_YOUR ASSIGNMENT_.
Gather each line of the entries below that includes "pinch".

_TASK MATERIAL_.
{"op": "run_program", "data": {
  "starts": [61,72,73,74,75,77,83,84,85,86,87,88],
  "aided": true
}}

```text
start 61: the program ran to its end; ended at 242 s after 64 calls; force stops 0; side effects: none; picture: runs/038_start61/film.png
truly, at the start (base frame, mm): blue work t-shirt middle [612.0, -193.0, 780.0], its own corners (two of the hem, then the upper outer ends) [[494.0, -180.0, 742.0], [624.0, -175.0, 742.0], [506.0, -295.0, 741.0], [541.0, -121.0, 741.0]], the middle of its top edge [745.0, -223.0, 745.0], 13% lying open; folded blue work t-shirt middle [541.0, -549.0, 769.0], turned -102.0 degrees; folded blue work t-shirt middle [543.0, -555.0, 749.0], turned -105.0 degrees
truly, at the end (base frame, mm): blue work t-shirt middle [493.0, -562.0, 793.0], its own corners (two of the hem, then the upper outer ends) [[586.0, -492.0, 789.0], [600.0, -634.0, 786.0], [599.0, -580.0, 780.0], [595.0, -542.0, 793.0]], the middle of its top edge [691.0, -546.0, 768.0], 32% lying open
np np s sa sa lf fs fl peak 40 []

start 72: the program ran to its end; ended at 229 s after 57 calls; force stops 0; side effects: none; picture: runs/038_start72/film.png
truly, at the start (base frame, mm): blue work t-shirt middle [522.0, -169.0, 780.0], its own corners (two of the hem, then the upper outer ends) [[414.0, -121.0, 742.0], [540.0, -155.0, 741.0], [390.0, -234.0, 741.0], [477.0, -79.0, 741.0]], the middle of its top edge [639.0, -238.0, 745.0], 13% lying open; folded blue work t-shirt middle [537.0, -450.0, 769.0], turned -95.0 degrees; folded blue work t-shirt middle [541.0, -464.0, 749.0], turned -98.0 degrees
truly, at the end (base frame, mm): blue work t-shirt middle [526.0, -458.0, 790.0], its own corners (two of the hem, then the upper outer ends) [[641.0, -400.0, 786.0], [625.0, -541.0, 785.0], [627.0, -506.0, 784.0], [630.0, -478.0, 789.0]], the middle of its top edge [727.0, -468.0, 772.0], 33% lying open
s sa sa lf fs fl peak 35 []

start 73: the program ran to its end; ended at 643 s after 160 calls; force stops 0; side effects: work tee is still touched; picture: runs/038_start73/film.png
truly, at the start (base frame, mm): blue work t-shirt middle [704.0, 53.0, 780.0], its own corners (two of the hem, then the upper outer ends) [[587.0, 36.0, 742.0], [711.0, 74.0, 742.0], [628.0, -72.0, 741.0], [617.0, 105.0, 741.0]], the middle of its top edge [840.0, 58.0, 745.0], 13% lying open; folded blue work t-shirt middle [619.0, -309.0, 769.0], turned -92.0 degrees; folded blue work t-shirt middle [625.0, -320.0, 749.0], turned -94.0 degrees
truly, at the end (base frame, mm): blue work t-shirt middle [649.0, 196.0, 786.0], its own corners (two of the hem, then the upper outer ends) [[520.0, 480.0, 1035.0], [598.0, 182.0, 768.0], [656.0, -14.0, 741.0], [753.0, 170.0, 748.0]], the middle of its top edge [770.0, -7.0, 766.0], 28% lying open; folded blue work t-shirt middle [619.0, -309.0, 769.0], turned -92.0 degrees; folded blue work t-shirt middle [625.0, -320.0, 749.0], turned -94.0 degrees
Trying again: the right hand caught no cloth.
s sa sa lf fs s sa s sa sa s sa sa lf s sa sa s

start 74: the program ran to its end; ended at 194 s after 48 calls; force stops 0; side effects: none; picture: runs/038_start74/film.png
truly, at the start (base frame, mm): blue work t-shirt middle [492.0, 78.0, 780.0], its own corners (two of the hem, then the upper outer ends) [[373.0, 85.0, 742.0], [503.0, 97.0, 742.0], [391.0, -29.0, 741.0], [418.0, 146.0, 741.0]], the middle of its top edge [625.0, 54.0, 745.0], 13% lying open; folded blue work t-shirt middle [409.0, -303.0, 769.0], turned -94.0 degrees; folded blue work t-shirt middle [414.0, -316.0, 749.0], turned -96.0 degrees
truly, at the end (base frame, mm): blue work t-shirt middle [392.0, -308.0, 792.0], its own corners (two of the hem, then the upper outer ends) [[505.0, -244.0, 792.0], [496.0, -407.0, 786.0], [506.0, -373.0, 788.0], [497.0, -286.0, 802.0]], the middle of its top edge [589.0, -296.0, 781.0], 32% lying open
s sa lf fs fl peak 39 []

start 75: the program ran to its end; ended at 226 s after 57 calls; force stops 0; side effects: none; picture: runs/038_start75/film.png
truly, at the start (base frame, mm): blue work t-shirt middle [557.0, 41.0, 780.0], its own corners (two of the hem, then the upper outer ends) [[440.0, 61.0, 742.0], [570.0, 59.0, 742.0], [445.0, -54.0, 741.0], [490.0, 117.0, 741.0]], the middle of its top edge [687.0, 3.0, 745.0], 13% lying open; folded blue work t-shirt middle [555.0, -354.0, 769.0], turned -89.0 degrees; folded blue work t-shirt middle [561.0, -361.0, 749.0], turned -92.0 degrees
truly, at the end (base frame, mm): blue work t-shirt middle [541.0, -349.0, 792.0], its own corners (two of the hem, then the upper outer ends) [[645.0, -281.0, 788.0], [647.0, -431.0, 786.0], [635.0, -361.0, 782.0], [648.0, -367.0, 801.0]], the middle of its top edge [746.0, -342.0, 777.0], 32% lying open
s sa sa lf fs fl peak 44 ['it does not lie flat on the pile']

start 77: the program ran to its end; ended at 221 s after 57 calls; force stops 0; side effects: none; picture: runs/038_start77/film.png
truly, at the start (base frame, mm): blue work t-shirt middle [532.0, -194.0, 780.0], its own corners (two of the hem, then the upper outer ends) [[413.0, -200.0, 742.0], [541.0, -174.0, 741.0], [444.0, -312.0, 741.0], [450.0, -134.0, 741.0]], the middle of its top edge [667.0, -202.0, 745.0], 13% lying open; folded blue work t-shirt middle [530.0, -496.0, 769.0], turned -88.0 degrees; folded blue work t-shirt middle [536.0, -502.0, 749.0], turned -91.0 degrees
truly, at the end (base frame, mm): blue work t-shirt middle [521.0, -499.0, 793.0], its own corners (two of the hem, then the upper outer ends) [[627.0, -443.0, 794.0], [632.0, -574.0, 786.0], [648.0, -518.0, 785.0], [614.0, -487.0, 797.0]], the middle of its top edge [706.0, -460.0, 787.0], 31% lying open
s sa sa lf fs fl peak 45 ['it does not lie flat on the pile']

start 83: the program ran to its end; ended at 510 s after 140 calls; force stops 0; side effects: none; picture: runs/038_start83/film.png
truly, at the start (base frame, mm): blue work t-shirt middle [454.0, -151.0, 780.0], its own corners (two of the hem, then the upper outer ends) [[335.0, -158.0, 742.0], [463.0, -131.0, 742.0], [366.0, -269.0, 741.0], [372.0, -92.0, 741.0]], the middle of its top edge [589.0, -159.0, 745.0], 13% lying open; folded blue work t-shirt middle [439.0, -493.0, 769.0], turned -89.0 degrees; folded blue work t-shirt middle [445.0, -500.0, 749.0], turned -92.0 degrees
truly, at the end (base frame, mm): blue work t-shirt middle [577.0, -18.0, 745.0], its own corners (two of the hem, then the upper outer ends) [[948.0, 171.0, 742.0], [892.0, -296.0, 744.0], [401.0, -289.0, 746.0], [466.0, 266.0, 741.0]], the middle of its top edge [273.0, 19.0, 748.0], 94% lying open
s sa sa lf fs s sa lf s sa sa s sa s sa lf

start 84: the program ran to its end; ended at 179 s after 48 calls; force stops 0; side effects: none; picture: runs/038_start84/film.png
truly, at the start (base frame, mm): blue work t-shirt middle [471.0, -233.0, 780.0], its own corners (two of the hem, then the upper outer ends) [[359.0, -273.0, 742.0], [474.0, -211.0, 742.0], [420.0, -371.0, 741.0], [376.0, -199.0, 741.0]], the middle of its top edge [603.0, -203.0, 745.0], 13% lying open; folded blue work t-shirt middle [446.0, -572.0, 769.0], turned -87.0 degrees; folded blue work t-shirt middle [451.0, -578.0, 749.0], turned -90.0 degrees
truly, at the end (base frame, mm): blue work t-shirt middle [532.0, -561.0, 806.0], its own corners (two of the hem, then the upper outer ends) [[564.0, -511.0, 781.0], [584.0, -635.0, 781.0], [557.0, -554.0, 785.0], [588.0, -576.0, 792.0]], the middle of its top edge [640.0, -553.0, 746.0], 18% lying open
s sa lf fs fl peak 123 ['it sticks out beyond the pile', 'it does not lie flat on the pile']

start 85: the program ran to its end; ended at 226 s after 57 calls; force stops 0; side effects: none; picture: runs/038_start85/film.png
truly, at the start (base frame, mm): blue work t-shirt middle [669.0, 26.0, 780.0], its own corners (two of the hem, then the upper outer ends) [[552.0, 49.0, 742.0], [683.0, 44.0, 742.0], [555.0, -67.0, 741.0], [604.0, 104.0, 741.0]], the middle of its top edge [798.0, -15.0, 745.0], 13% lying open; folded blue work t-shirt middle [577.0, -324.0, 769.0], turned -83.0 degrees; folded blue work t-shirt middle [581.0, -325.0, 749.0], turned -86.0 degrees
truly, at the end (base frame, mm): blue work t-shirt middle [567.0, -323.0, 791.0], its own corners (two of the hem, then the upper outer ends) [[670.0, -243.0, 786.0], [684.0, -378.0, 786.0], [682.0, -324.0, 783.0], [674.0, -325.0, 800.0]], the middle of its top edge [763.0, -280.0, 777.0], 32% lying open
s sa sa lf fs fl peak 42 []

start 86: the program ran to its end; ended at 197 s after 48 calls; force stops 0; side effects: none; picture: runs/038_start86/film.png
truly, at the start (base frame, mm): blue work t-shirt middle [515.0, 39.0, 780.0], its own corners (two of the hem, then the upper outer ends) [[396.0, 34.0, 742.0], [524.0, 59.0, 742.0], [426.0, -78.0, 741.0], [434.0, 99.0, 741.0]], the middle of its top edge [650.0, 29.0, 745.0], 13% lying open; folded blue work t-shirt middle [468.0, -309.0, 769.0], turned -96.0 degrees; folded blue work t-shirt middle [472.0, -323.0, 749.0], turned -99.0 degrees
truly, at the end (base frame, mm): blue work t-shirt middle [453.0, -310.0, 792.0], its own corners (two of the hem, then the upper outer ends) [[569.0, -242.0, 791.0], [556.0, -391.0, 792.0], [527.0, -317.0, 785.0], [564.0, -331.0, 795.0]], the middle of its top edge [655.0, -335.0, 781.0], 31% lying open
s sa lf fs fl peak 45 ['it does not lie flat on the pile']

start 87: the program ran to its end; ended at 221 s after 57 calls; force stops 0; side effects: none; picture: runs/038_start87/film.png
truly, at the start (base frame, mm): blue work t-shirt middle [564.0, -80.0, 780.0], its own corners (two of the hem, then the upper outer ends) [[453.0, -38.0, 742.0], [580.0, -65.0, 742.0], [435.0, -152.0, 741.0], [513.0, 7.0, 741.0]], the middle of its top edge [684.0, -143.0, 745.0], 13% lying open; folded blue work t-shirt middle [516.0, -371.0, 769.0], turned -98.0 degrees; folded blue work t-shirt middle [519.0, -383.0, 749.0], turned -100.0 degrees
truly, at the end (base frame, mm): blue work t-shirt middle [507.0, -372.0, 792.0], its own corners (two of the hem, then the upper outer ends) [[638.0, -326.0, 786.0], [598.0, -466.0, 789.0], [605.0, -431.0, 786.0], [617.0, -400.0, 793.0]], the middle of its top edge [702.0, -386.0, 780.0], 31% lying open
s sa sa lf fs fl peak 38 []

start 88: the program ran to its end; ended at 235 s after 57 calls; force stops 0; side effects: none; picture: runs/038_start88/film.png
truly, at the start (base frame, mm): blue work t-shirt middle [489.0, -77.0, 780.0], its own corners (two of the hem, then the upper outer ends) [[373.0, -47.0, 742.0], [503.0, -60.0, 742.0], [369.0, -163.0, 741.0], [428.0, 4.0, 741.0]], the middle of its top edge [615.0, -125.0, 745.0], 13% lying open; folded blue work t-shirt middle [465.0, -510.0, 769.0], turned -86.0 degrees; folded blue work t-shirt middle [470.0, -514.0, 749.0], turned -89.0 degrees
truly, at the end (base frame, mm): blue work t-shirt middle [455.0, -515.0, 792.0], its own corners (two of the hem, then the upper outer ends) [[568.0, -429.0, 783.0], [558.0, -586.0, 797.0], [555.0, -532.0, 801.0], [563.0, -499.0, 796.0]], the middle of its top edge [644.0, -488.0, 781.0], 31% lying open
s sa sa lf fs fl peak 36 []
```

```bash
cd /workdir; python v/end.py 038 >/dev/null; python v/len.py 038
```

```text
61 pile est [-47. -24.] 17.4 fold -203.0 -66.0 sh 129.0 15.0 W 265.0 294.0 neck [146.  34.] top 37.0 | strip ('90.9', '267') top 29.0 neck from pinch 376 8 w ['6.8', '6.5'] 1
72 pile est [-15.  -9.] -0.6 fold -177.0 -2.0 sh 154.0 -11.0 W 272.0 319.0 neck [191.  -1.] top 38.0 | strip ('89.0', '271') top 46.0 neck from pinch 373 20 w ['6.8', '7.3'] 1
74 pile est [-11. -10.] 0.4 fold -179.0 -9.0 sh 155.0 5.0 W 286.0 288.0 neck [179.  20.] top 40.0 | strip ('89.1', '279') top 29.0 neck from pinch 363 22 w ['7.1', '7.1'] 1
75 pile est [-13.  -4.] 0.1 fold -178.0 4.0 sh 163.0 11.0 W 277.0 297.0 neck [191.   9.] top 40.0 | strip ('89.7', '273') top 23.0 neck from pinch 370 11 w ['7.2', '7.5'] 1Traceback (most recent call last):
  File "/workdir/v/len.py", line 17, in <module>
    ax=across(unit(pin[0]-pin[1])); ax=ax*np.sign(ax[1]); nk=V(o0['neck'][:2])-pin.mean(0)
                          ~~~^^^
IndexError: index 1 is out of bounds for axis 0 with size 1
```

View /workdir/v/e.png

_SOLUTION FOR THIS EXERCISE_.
61 pile est [-47. -24.] 17.4 fold -203.0 -66.0 sh 129.0 15.0 W 265.0 294.0 neck [146.  34.] top 37.0 | strip ('90.9', '267') top 29.0 neck from pinch 376 8 w ['6.8', '6.5'] 1
72 pile est [-15.  -9.] -0.6 fold -177.0 -2.0 sh 154.0 -11.0 W 272.0 319.0 neck [191.  -1.] top 38.0 | strip ('89.0', '271') top 46.0 neck from pinch 373 20 w ['6.8', '7.3'] 1
74 pile est [-11. -10.] 0.4 fold -179.0 -9.0 sh 155.0 5.0 W 286.0 288.0 neck [179.  20.] top 40.0 | strip ('89.1', '279') top 29.0 neck from pinch 363 22 w ['7.1', '7.1'] 1
75 pile est [-13.  -4.] 0.1 fold -178.0 4.0 sh 163.0 11.0 W 277.0 297.0 neck [191.   9.] top 40.0 | strip ('89.7', '273') top 23.0 neck from pinch 370 11 w ['7.2', '7.5'] 1Traceback (most recent call last):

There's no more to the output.